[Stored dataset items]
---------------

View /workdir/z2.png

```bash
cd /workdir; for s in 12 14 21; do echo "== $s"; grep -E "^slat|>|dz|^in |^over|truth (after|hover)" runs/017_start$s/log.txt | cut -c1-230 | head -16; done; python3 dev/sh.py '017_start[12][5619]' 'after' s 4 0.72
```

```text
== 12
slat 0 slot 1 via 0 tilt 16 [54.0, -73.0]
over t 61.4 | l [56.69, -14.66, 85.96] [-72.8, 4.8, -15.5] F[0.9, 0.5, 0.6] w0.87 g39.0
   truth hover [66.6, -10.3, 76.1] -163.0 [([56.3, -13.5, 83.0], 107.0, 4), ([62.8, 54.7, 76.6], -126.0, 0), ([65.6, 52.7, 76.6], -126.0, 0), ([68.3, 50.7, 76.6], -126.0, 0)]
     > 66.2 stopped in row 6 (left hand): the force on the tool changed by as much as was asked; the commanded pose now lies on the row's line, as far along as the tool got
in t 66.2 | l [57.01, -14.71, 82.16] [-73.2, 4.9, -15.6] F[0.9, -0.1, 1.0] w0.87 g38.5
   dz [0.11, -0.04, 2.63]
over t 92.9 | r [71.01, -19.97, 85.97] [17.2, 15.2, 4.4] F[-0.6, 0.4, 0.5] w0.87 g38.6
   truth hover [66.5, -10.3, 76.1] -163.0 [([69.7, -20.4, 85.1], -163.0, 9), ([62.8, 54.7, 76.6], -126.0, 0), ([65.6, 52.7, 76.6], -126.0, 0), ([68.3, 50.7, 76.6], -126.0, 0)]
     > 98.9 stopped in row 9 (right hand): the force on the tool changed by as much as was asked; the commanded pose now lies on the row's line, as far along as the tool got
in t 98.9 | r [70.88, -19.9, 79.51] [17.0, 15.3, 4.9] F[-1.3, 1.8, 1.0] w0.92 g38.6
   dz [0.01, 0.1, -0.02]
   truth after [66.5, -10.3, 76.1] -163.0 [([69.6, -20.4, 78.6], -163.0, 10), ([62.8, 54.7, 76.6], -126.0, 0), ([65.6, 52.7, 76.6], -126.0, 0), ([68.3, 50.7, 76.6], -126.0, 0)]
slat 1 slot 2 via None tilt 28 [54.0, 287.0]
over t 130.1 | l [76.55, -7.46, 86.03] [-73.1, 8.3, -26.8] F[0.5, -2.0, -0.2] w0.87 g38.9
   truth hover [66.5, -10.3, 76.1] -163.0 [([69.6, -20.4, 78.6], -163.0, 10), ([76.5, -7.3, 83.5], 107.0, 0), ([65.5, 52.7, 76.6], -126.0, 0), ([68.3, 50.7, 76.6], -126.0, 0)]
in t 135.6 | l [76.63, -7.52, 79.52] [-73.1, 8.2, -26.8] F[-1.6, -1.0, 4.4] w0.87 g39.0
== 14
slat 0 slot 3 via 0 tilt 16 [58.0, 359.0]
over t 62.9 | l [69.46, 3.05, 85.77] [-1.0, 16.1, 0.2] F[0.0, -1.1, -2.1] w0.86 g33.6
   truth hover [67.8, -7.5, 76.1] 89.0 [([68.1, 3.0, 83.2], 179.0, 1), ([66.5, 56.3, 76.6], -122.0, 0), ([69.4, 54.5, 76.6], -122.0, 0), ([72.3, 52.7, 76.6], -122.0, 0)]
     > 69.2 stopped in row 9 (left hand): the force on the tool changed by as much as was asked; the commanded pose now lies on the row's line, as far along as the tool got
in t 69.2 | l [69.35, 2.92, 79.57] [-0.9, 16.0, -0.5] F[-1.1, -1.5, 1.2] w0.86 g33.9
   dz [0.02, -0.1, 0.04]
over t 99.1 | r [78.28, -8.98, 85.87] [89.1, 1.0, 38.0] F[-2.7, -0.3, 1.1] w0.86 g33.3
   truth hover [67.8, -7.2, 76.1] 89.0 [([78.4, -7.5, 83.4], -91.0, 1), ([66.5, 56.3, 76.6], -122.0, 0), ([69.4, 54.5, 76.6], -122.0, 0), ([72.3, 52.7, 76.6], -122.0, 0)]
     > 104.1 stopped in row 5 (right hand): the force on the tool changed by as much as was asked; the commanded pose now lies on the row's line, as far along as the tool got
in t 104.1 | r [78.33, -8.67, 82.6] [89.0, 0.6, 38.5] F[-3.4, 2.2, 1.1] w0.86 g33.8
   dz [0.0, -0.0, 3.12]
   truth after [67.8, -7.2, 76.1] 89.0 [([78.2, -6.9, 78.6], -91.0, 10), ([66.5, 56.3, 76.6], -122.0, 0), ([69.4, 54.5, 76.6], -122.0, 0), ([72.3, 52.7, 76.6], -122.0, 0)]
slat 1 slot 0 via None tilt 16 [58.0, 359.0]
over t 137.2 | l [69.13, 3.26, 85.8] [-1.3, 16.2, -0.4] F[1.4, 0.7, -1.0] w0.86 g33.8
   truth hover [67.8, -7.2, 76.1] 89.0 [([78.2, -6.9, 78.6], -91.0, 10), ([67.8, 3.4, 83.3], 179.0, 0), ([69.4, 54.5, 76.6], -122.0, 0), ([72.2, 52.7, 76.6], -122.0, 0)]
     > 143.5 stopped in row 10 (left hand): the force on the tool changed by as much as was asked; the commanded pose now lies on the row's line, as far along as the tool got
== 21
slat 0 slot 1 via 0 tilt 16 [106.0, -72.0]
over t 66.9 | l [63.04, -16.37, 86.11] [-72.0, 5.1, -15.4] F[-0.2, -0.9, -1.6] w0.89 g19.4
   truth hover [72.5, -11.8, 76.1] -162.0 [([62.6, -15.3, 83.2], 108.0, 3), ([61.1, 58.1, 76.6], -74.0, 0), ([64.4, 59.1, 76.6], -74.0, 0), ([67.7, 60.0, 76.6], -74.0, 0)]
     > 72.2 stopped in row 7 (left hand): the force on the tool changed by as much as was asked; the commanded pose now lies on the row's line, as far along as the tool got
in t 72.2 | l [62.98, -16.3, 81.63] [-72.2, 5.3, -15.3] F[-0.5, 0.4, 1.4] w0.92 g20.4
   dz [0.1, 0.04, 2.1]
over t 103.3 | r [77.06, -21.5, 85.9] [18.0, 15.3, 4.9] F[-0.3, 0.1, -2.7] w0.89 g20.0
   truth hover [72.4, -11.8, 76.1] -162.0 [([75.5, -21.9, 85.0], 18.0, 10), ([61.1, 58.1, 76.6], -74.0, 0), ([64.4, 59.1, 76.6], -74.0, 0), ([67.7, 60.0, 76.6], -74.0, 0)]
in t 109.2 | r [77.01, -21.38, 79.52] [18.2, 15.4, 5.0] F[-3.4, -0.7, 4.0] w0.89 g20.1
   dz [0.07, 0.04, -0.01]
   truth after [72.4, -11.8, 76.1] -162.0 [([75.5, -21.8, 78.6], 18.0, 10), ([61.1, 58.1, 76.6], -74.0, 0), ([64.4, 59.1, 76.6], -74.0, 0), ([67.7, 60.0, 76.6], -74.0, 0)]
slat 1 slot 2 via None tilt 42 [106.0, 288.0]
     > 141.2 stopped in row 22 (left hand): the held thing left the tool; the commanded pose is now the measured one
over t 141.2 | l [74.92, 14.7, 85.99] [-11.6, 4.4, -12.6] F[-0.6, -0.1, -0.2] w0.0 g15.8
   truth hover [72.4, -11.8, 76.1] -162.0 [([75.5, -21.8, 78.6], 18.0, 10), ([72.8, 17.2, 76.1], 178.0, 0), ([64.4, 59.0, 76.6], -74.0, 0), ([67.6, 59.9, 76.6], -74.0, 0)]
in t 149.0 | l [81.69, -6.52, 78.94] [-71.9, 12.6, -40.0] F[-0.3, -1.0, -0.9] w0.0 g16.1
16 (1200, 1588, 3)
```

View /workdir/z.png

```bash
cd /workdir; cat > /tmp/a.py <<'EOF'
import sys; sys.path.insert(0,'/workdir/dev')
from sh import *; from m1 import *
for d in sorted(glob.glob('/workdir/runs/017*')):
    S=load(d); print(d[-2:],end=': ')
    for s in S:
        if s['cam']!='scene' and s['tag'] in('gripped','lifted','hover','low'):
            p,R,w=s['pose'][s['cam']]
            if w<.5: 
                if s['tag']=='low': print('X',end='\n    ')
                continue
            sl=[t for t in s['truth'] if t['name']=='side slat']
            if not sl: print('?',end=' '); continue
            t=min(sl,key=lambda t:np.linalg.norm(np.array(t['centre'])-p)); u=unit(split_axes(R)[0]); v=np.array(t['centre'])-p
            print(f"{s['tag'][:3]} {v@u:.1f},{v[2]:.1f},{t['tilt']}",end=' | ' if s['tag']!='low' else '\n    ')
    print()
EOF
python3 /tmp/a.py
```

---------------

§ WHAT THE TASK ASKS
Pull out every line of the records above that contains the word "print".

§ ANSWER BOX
    S=load(d); print(d[-2:],end=': ')
                if s['tag']=='low': print('X',end='\n    ')
            if not sl: print('?',end=' '); continue
            print(f"{s['tag'][:3]} {v@u:.1f},{v[2]:.1f},{t['tilt']}",end=' | ' if s['tag']!='low' else '\n    ')
    print()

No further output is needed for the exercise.